The modern market for ancient wisdom has become very crowded. Old ideas are repackaged and resold with the contemporary reader in mind, shorn of anything embarrassingly out of sync with our dominant mores and values. Most notably, from the west we have pseudo-Stoicism, ersatz Aristotle and sanitised Socrates; while from the east we get domesticated Daoism, Buddhism-lite and, targeted at those of a more New Age bent, the I Ching (Book of Changes).
There is one giant of world philosophy, however, who has never been invited to this party: Confucius (circa 551–circa 479 BCE). This is despite him having a credible claim to being the world’s most influential philosopher. His thought has dominated state policy and daily life in China for millennia and continues to hold sway there today. Mao’s attempt to eradicate it as part of his attack on the Four Olds during the Cultural Revolution was as futile as trying to stop the English playing cricket or the French eating cheese. The Chinese Communist Party (CCP) realised it was better to claim Confucius for itself, a change signalled internationally in 2004 when it started to roll out its Confucius Institutes to promote Chinese language and culture overseas.
It’s easy to see why the 21st-century west has not embraced Confucian thought. As a philosophy, it is extremely conservative and hierarchical, stressing the importance of the “three bonds” between father and son, husband and wife, ruler and subject.

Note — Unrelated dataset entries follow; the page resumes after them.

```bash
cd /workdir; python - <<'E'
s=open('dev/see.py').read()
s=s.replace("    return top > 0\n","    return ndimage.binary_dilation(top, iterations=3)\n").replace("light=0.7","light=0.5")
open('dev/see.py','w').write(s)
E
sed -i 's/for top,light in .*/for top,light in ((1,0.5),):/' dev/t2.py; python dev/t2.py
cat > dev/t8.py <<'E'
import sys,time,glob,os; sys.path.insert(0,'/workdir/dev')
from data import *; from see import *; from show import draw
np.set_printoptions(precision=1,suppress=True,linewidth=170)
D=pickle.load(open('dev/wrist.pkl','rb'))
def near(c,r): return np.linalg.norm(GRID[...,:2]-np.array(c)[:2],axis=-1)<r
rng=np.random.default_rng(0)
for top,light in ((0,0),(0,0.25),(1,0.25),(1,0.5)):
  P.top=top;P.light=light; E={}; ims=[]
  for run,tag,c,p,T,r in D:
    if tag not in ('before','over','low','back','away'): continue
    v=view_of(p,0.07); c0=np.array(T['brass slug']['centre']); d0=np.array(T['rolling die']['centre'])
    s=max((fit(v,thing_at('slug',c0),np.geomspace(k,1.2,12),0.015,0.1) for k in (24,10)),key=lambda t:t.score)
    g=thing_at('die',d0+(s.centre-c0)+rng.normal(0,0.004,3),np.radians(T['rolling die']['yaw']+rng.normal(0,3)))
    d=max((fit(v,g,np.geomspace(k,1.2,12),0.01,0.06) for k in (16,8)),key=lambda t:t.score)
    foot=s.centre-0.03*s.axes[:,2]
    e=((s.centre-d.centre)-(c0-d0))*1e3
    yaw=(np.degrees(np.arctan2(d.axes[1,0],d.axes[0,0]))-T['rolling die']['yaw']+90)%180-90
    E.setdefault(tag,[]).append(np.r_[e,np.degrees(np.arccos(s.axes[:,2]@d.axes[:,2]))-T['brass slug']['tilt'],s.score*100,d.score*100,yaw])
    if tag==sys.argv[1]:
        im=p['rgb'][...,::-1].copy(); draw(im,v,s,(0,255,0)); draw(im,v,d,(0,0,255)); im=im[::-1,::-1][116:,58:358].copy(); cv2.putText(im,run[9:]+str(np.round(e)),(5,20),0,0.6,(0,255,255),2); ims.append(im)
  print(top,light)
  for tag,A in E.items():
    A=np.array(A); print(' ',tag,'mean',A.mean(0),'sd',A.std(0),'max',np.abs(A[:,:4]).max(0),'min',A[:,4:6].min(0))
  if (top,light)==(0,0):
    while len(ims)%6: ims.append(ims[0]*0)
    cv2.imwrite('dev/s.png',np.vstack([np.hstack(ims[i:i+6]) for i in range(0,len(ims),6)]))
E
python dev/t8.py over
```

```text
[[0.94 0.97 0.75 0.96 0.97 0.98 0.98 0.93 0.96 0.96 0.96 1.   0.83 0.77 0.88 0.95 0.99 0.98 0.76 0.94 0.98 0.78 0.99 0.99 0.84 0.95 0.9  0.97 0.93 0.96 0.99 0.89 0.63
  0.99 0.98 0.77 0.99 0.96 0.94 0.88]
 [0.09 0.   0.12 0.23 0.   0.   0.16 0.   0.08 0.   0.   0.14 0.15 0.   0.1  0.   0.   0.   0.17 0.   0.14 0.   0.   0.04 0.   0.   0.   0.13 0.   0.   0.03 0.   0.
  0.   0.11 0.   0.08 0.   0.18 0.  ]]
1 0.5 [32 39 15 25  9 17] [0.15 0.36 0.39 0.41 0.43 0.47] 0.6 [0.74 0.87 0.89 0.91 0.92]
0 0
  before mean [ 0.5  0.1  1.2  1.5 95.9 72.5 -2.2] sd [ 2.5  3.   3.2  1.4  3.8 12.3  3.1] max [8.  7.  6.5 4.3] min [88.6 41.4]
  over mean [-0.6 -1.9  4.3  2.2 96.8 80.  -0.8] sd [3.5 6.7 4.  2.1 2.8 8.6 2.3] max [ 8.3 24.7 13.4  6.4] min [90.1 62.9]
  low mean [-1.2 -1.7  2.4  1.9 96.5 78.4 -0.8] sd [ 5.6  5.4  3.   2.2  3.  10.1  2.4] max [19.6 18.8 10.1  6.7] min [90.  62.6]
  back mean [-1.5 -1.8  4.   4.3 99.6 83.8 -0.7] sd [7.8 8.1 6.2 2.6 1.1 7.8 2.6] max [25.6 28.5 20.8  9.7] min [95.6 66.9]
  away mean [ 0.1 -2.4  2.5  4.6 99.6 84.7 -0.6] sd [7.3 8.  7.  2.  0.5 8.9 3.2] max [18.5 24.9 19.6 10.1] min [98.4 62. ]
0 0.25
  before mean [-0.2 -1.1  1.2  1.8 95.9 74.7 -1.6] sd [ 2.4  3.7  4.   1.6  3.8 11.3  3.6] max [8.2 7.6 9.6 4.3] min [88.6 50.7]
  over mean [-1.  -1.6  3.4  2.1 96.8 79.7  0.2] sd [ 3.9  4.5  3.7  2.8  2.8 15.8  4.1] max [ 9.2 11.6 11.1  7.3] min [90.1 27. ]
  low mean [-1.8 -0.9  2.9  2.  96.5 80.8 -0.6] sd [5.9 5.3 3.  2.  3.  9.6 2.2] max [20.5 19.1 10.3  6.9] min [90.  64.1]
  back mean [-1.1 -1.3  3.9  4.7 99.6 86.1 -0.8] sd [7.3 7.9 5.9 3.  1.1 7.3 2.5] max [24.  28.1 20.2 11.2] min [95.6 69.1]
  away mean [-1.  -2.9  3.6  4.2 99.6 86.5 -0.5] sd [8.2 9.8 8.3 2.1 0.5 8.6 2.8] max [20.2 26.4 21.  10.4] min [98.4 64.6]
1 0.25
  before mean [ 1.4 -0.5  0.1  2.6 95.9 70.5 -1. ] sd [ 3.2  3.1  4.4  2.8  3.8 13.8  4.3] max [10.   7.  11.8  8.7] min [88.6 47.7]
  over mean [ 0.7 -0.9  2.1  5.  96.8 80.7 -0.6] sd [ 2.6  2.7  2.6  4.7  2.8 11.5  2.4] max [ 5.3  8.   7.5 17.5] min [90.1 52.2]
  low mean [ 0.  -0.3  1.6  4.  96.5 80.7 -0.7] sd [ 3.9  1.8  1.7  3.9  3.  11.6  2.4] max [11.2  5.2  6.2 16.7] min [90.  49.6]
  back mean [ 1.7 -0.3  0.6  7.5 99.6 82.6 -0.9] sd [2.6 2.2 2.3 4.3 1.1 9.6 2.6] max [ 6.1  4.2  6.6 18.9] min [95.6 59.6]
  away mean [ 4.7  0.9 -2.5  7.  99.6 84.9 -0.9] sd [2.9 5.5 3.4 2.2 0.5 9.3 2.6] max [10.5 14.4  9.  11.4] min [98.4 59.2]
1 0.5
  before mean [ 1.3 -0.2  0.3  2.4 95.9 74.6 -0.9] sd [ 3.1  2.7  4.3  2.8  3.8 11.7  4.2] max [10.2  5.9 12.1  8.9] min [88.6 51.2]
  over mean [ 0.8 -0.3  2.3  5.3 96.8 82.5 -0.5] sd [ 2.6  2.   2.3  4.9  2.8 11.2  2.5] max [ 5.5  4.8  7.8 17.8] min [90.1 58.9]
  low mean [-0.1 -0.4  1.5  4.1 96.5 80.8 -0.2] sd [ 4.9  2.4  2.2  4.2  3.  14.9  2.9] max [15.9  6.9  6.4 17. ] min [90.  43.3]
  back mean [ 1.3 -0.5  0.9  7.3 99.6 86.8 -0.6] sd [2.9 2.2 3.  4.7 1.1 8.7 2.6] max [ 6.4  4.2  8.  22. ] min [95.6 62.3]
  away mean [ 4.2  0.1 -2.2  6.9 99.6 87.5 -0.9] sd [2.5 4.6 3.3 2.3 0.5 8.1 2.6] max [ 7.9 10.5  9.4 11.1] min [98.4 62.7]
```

One of its most important values is Li, traditionally translated as “ritual”. Its major works spend a lot of time discussing the right kind of cap to wear for certain occasions, or how many times one should bow, if at all. And the Analects, the canonical Confucian text, is largely concerned with how imperial leaders should rule their subjects and how their officials, vassals and subjects should serve them. In short, Confucianism seems to belong in an utterly alien time and place that is both inegalitarian and misogynistic.
So a new translation of an ancient Confucian text that was long seen as a forgery but is now widely accepted as authentic might seem to be of mere scholarly interest. That would be a mistake. With their lucid translation of, lengthy introduction to and helpful commentary on The Dialogues of Confucius, comparative philosopher Brian Bruya and Confucian scholar Wenwen Li have given us an opportunity to reappraise the most consequential and longest-surviving school of philosophy in the world. If we do, we might see that the core Confucian ideas around the relationality of human beings, the need for social harmony and the importance of character provide a much needed corrective to the failures of liberal individualism.
If Confucius seems irrelevant to us today, it is only because we do not read him with the same charity that we read the Ancient Greeks. No one dismisses Aristotle because of his support for slavery or his belief in the intellectual inferiority of women. Plato is not rejected as unphilosophical because his protagonist, Socrates, repeatedly talked of gods, myths and daemons. We take it for granted that we have to leave much of what they said behind and focus instead on the truths and insights that stand the test of time. The Confucian classics may come loaded with more archaic baggage than their Greek equivalents, but it can be unloaded just as easily.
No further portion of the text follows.